Rosé Wine Pairing with Peach Barbecue Ribs

bbq ribs recipe wine pairings
Photo by Chip Riegel

What wine is essential for summertime? Rosé! Right between a red and white wine, rosés are dry, and not sweet like White Zinfandel or Blush wines. Rosés have a light berry flavor, which comes from contact with the red grape skins during the winemaking process. But unlike a red wine, rosés are very crisp and full of pep, vigor, and light citrus flavors. They also happen to be great partners with food for your next party!

A perfect food and wine pairing we’ve had are BBQ ribs and rosé. Edible Rhody Magazine was kind enough to let us share with you a fantastic Peach Barbecue Ribs recipe. Written by Chef/Owner Nick Rabar of Avenue N American Kitchen in Rumford, Rhode Island, these ribs use a simple dry rub and a barbecue sauce to swoon over. Reward yourself for a job well done with a bottle of Mulderbosch Rosé!

mulderbosch rosé wine pairing

2012 MULDERBOSCH ROSÉ
Stellenbosch, South Africa

Made from Cabernet Sauvignon grapes, Mulderbosch has produced a rosé that’s both sturdy and seductive. The dark pink color lets you know you’re in for a seriously good treat. On the nose, expect blood orange, cherry and sandalwood. Look for bold flavors of ripe black cherries and herbs balanced by zesty acidity. This powerful rosé will love hanging out with you and your ribs.

Visit our store to get this wine
(Or, have it delivered to your door if you are located in Rhode Island!)

peach barbecue ribs recipe wine pairing
Photo by Chip Riegel
 

PEACH BARBECUE RIBS
Chef/owner Nick Rabar, Avenue N American Kitchen, Rumford

This is the perfect recipe for summer when my grill and smoker are cooking at full throttle. It makes an ample amount of the dry rub and sauce—which go well with chicken too. Feel free to halve the recipes or save the extra for more good stuff on the grill.

INGREDIENTS

3 racks lamb ribs or pork baby back ribs (approximately 6 pounds)
1½ cups dry rub*
2–3 cups peach barbecue sauce*

DIRECTIONS

Coat ribs with dry rub and let stand for 1 hour. Preheat oven to 325°. Place ribs in baking dish and bake for 2 hours, turning occasionally.

Heat grill to medium or prepare coals. Place ribs on grill, mopping with barbecue sauce until sauce has caramelized and ribs are tender and sizzling, being careful not to burn. Remove and serve with extra sauce. Serves 6.

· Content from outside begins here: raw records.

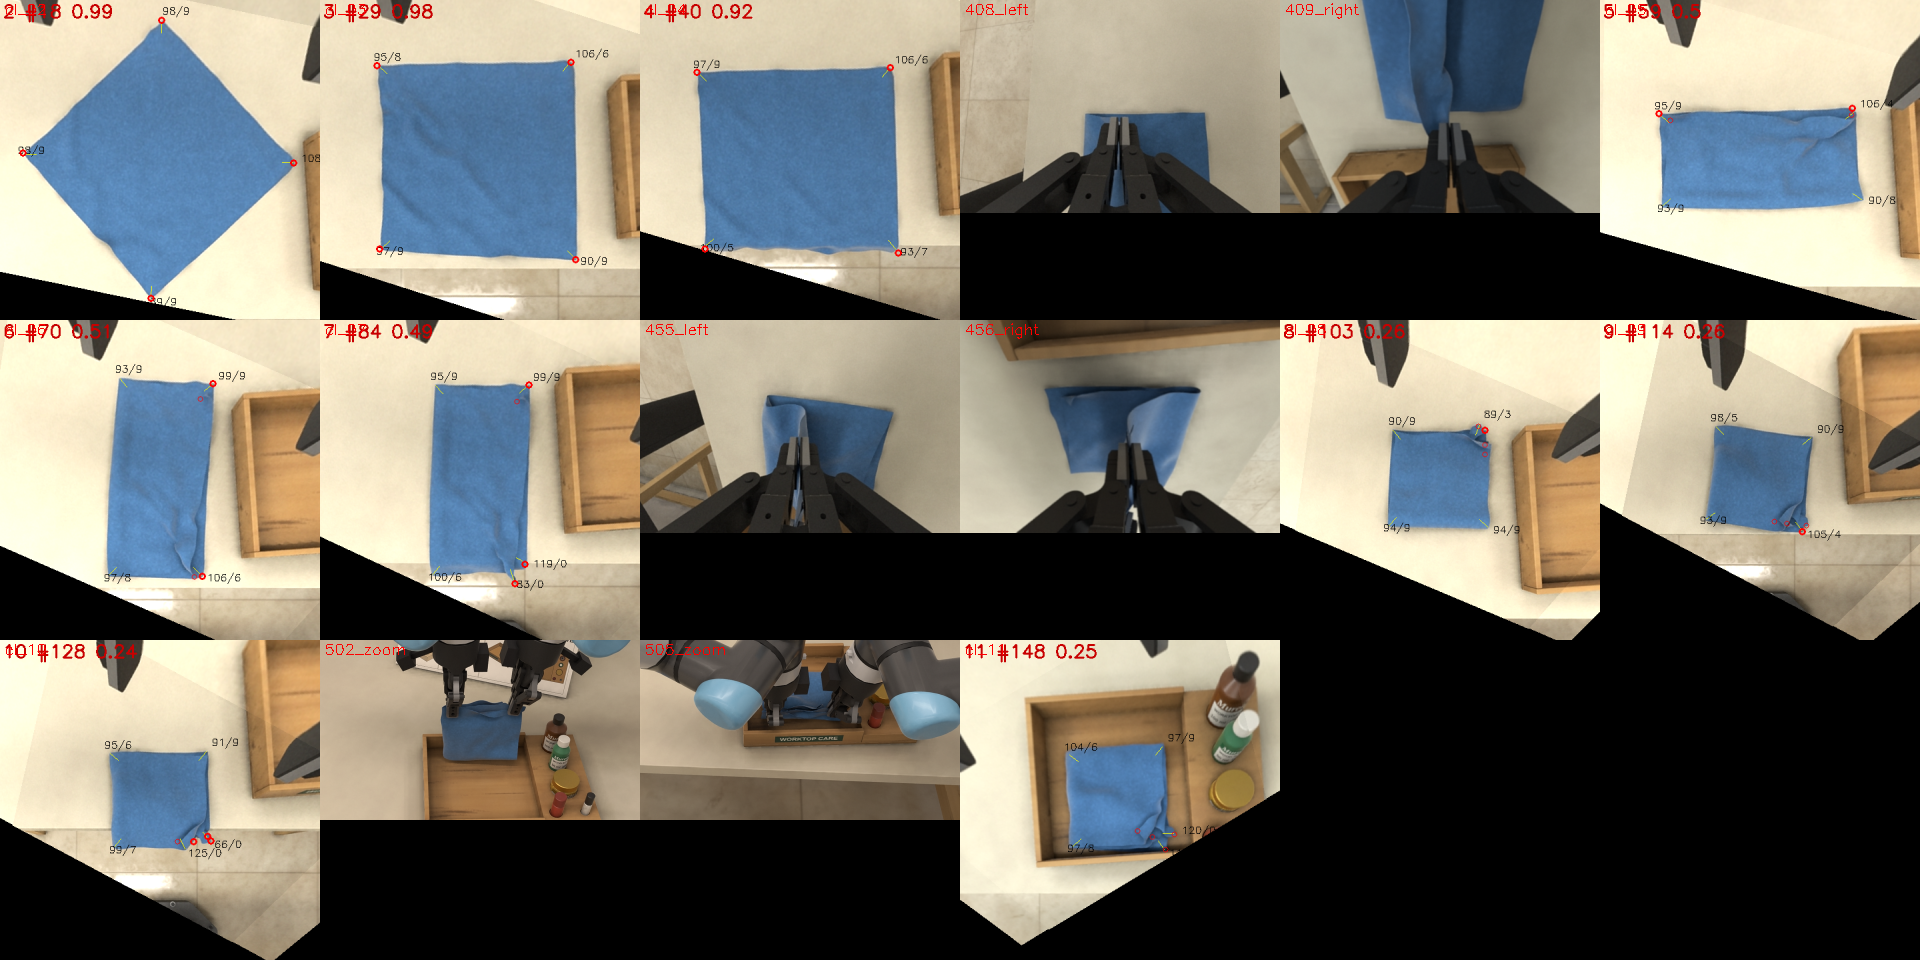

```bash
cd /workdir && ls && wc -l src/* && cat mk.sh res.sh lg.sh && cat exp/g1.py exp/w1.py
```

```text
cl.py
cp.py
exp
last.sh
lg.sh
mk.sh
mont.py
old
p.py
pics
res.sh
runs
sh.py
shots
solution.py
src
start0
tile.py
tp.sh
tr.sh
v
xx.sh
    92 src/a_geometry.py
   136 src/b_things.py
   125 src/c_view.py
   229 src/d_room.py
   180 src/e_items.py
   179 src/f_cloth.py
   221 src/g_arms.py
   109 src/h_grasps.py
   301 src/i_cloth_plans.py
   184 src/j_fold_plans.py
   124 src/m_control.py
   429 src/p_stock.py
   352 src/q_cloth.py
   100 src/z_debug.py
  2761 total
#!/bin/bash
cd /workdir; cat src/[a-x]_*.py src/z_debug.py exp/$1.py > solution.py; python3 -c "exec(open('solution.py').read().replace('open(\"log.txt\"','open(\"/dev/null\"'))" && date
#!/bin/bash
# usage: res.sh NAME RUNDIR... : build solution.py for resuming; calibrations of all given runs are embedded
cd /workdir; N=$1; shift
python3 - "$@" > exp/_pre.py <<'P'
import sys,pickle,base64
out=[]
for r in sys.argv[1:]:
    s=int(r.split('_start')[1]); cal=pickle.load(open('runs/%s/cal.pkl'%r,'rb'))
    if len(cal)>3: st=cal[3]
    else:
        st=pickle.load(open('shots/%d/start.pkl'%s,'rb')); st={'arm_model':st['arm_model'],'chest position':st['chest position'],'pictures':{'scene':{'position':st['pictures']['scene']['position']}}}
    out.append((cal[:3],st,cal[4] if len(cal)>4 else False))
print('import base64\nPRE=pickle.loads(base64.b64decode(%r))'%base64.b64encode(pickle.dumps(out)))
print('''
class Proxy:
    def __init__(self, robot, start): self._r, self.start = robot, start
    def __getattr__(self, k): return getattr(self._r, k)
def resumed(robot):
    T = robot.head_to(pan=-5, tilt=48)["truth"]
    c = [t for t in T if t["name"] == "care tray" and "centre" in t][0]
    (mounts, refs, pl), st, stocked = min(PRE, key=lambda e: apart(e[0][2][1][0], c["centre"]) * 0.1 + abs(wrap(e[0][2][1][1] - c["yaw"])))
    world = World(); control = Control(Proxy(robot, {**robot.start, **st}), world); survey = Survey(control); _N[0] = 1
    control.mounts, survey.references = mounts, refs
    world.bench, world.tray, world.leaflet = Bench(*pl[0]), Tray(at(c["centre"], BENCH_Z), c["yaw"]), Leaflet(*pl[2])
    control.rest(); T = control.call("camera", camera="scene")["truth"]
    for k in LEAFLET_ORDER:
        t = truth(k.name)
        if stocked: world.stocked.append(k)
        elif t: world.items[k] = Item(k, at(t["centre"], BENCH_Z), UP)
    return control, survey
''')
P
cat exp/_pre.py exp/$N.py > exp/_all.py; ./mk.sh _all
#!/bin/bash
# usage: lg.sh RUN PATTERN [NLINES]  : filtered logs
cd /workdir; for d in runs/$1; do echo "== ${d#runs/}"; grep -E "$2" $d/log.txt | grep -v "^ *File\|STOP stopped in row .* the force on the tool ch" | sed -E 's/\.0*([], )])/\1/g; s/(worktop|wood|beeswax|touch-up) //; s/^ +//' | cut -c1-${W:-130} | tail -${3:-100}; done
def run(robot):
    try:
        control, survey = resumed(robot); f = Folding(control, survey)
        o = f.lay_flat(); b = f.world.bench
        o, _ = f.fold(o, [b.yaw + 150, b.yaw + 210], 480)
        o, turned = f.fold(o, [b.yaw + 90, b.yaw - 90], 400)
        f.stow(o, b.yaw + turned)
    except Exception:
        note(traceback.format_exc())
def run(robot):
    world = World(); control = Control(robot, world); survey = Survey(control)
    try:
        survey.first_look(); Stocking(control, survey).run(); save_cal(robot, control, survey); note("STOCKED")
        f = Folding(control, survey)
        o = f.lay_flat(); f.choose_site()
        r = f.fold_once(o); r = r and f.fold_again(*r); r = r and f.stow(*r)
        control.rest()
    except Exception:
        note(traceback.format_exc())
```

Note: For smokier flavor, omit the oven step and prepare fire by banking coals to 1 side of the grill. Cook ribs wrapped in foil off the direct heat for two hours, adding coals as needed for a steady, even heat. (Or use top rack on a gas grill.) Finish over heat as directed above.

*Dry Rub
½ cup kosher salt
½ cup brown sugar
1 tablespoon each chili powder, paprika, cayenne pepper, ground cumin, ground ginger, mustard powder
1 tablespoon fresh thyme leaves, chopped fine

*Peach Barbecue Sauce
3 strips bacon
1 Vidalia onion, diced
1 clove garlic, minced (about 1 teaspoon)
2 quarts (8 cups) ketchup
1 cup Worcestershire sauce
1 cup brewed coffee
¼ cup apple cider vinegar
½ cup brown sugar
2 tablespoons kosher salt
2 tablespoons honey
3 dried chipotle chiles, ground in a spice mill or with mortar and pestle
2 cups peach juice or nectar

For the dry rub, combine all ingredients in a medium bowl and mix, taking care to break up brown sugar. Store in container with tight lid.

For the barbecue sauce, sauté bacon in a 4-quart stockpot until fat is rendered, removing bacon and saving for another use. Add onions and continue to cook until caramelized. Add remaining ingredients. Simmer for 1 hour on low heat, stirring often. Makes 3 quarts. Can be made in advance. Refrigerate for 1 week or freeze up to 6 months.